Их спор был прерван персональным появлением его величества.
– Здравствуйте, пичужки! Ну, как вы тут?
Его величество принадлежал к славной династии Павлинов, но был обыкновенным индюком. И это неудивительно: древние династии часто вырождаются и приходят в упадок. Что же касается этого Индюка, то он настолько пришел в упадок, что еле-еле ковылял по земле, тяжело переваливаясь и с трудом волоча свое толстое тело. И, подражая ему, даже стройные аисты ходили по земле вперевалку.
А вообще-то Индюк был самым простым, самым простецким королем и любил по-свойски общаться с птицами, особенно с теми, которые в клетке. Иногда даже он кормил их из своих рук. Специально для этого клетки были поставлены на главной дворцовой площади, где проходили все церемонии и торжества. Таким образом, придворных от заключенных отделяла только решетка, что было важно в целях взаимного назидания.

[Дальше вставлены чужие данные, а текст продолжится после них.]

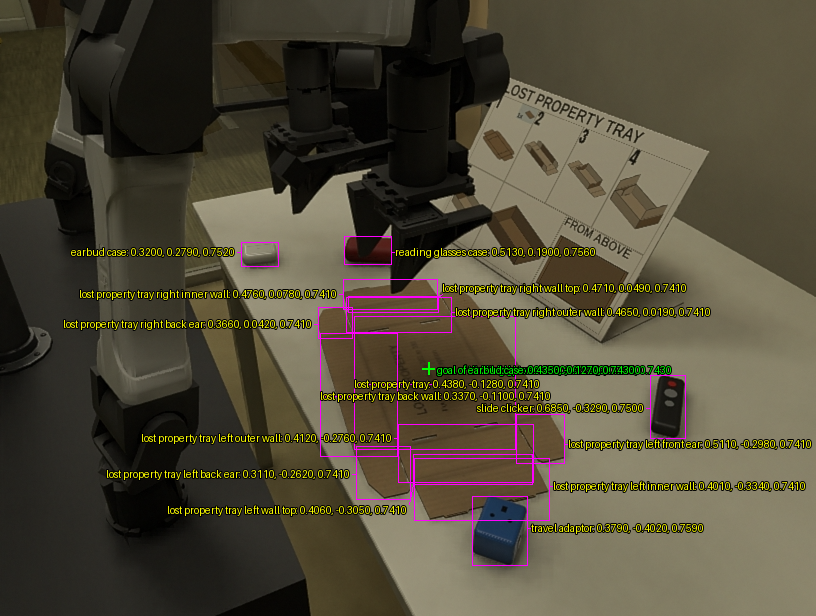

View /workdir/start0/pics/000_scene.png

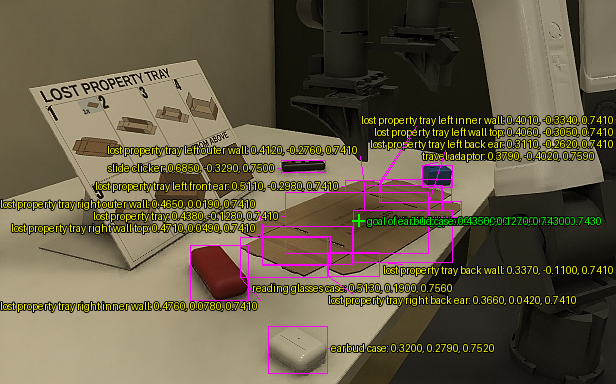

– А я думал, думал, – не спеша начал Индюк, – чем бы развлечь моих арестантиков? И вот, пичужки, у меня для вас новость. Завтра у нас елка, а? То-то повеселимся! В лесу родилась елочка, в лесу она росла, пропел Индюк без всякого голоса. – Так, что ли, мой соколик?
Сокол ничего не ответил.
– Сердишься? Это ты зря. Я ведь тебе добра желаю. Я всем добра желаю, это у меня в крови. – Индюк вздохнул: – Стараешься, стараешься, ночей не спишь…
Индюк говорил так искренне, что Пустельга поспешила его утешить:
– Вы не обижайтесь на него. Он хотя и молчит, но все хорошо понимает.
– Я не обижаюсь, – сказал Индюк. – Я вообще не обидчивый, это у меня в крови. У меня много чего в крови, такая у меня должность.